Mientras marca el número de seguridad dirime qué ha podido fallar consigo mismo -llevamos años amansándolos, ya casi es genético sus padres estuvieron domesticados desde pequeños, les vendemos terreno público a precio de oro, les pagamos por trabajar una miseria, a veces les hacemos soñar en vivir cómo nosotros, tienen tabaco, alcohol y drogas para estar amuermados, partidos de fútbol en abierto, telenovelas venezolanas, sexo gratuito ya que aun no hemos conseguido grabarlo con impuestos indirectos a nuestras cuentas, familias que cuidar y tarjetas de credito para gastar en los inumerables centros comerciales, ¿qué más quieren?- No logra explicarse qué ha salido mal, pero el edificio de delante suyo, el segundo más alto de la ciudad esta en llamas. Acero fundido y chispas al vacío. La linea de seguridad parece ocupada, marca el número compulsivamente, ¿será un sueño?-se pregunta. No parece porque se acaba de hacer popó en los pantalones y huele muy, pero que muy real.
Al otro lado alguien descuelga, voz dulce de mujer hermosa: - ¡Ya estamos aquiiiíí!

El hijo prodigo

Zeús esta harto de su anodina vida de Dios de dioses, encerrado todo en el día en el monte Olimpo, rodeado de bellezas divinas, cansado de embriagadoras y dulces botellas de néctar y ambrosía, cegado por las puertas de su templo en oro puro, hastiado de la sensación de poder máximo, impotente ante las orgías sin fin de Dioniso, decaído en los consejos de ministros decidiendo el destino de la humanidad, extenuado ante los ataques de ira en forma de rayos saliendo de sus dedos, necesitado, en fin, de una baja médica indefinida por alguna enfermedad fingida.

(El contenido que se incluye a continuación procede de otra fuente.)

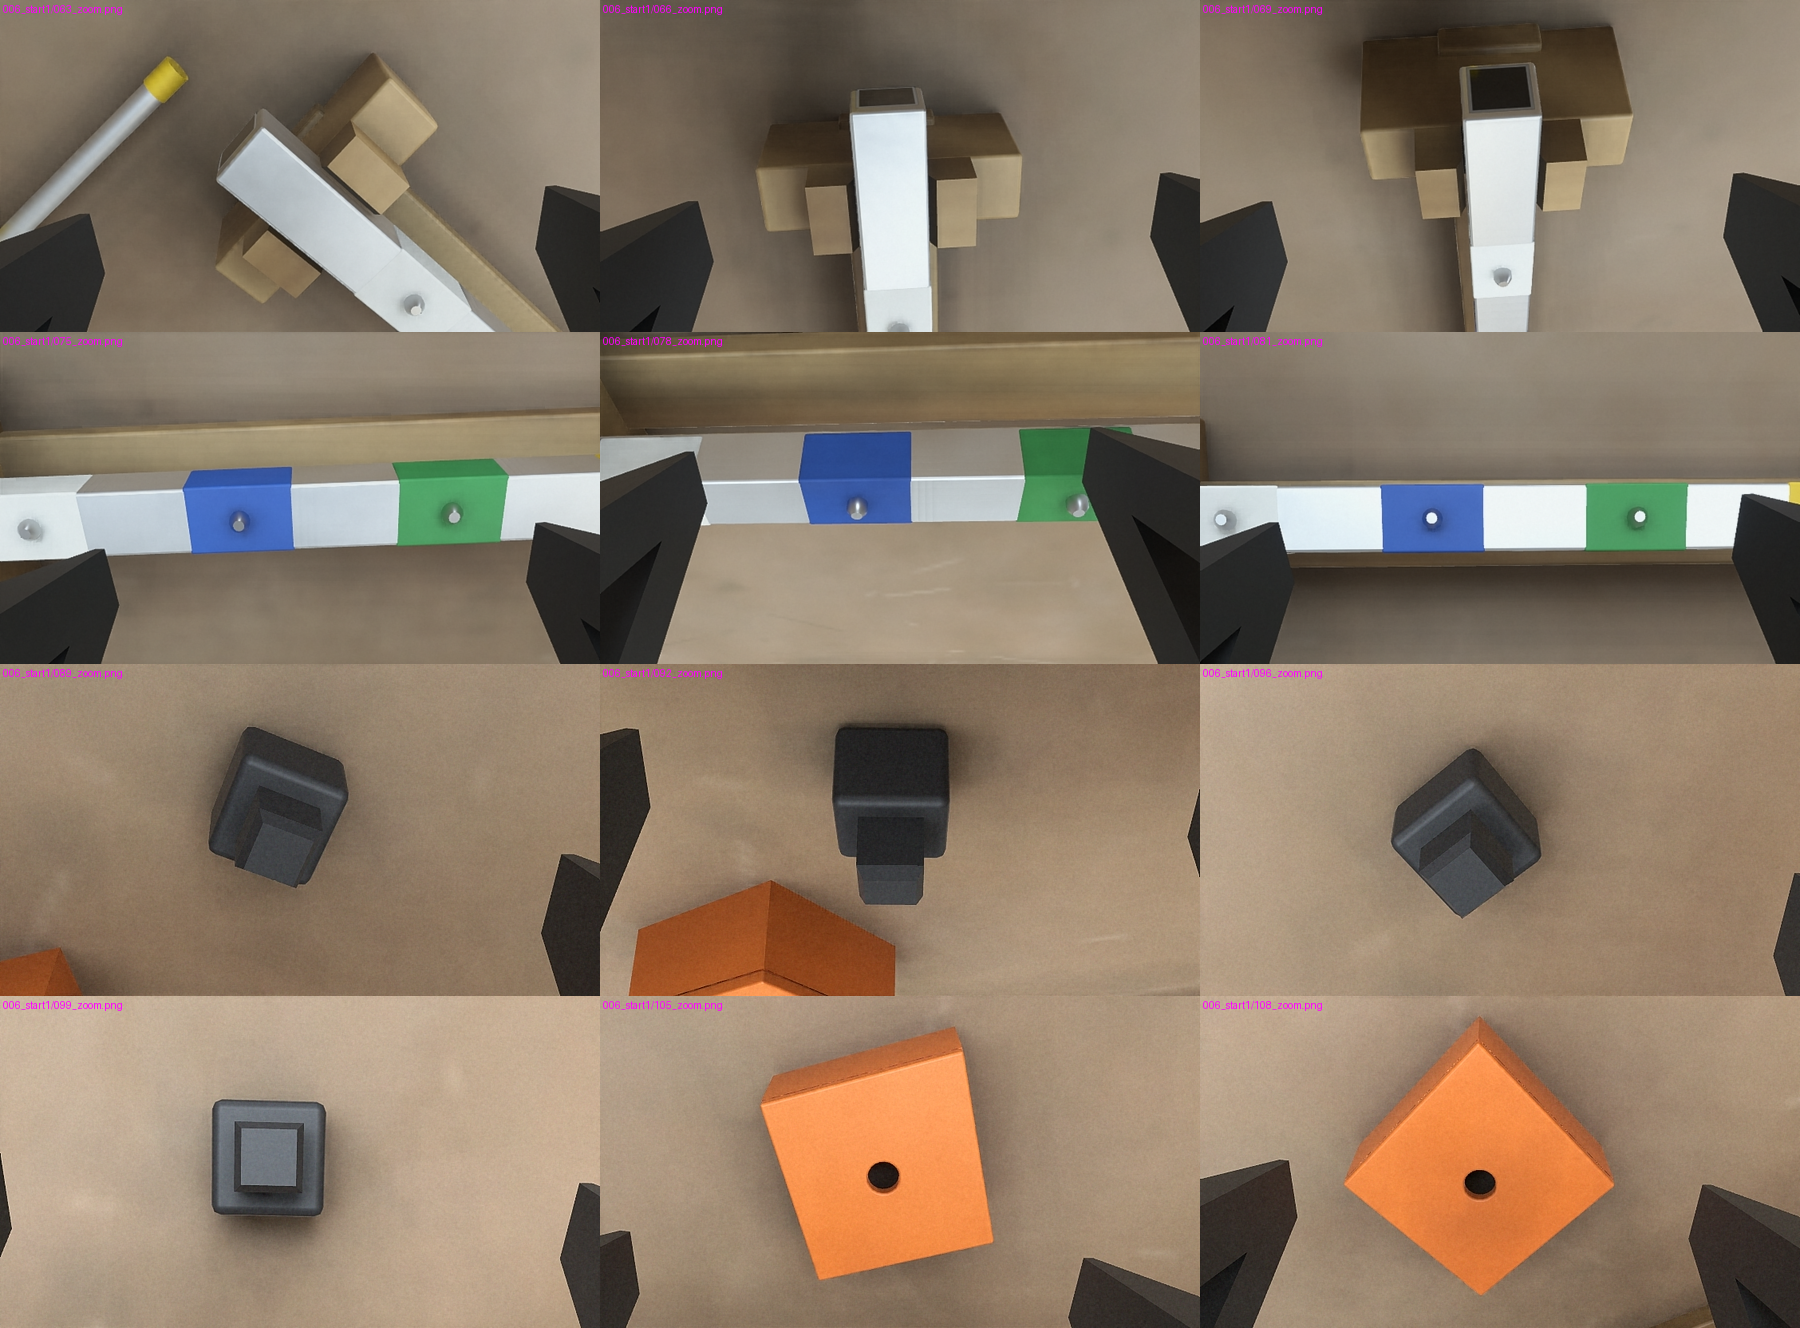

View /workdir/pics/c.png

Se acerca al ambulatorio de Apolo, dios de la medicina y la curación, y finge sufrir una inventada aflicción que para algo tiene infinitos poderes divinos. Apolo le da la baja, no sin objeciones ante la apocalíptica visión de un Olimpo gobernado por un dios menor, y le recomienda reposo a ser posible en un lugar alejado del estrés diario y de las compañías redundantes y poco aconsejables en su estado.
Como tiene familia en Benidorm decide ir a pasar unos días a la orilla contraria del mediterraneo dejando a su hija favorita, Athenea, al mando de la nave celestial y con el bastón en forma de relámpago a su cuidado.

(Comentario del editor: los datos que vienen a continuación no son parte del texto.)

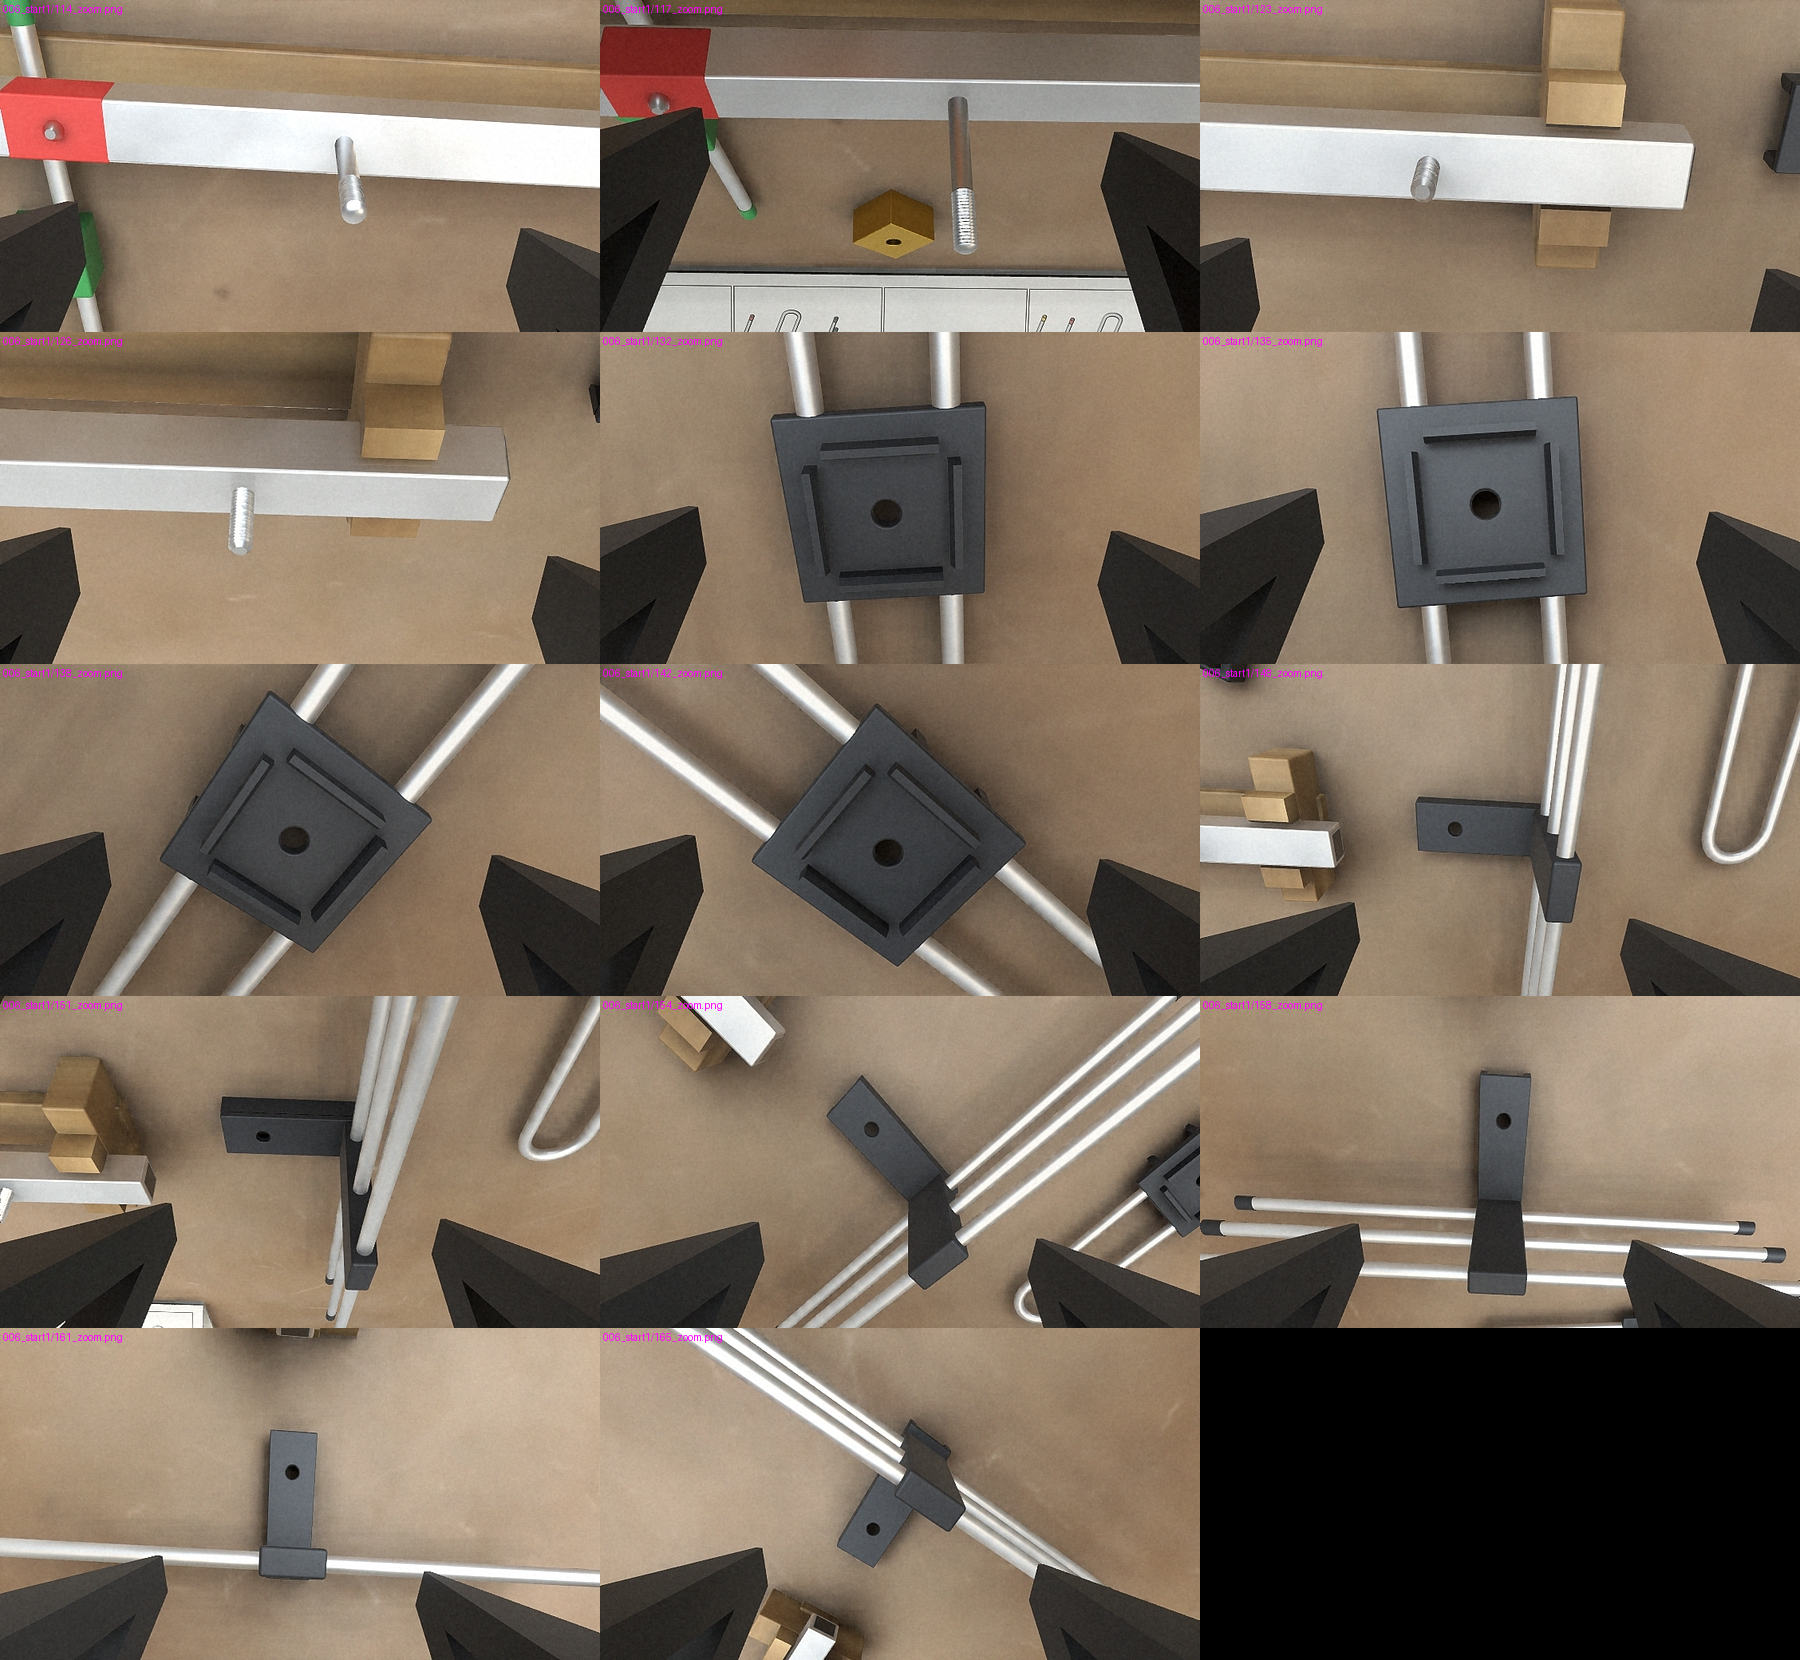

Encuentra allí sol perpetuo, playas atestadas de jubilados del inserso, paellas precocinadas con demasiado azafrán y con una relación calidad/precio inapropiada para cualquier habitante habitual de la zona, locales nocturnos con luces rojiverdes insinuantes, bingos abiertos venticuatro horas diarias con la actuación de algún cantante venido a menos por las noches a la luz de las velas mientras sostiene un buen gin-tonic en sus gloriosas manos, y un currito de repartidor de pizzas tranquilo en invierno y mal pagado en cualquier estación del año.
No sabe aún cuánto tiempo se quedará, lo que puede durar su recuperación es una incógnita ante la falta de datos documentados sobre sus rara dolencia (síntomas, tratamiento y curación) de todas formas, y al ser él quién es, seguramente se le pase cuando le salga a él de los huevos que para algo ha sido tantísimos años cabeza de panteón griego.
Su trabajo a tiempo parcial no le quita el suficiente intervalo como para evitar salidas nocturnas y borracheras matutinas a base de anís y coñac mezclados en igual medida, aunque si es con un poco más de coñac mejor que mejor. Y como el terreno esta infestado de alemanas solteronas embriagadas de alcohol y otras sustancias perniciosas necesitadas de sexo humano, corto e insatisfactorio, y él puede darles sexo sin limite y satisfactorio hasta la extenuación de su perecedero recipiente de vida casi inteligente, pues se tira todo el día de bar en cama de desconocida con acento nórdico y sexo arrugado y seco, y de esos sucios camastros de motel barato a bares calientes y acogedores en busca de otro catre en que dormir previo paso por bajos de hominidas postmenopausicas.
Le encanta esta sensación de estancia pasajera que le están brindando estas vacaciones, harto como estaba de la eterna eternidad.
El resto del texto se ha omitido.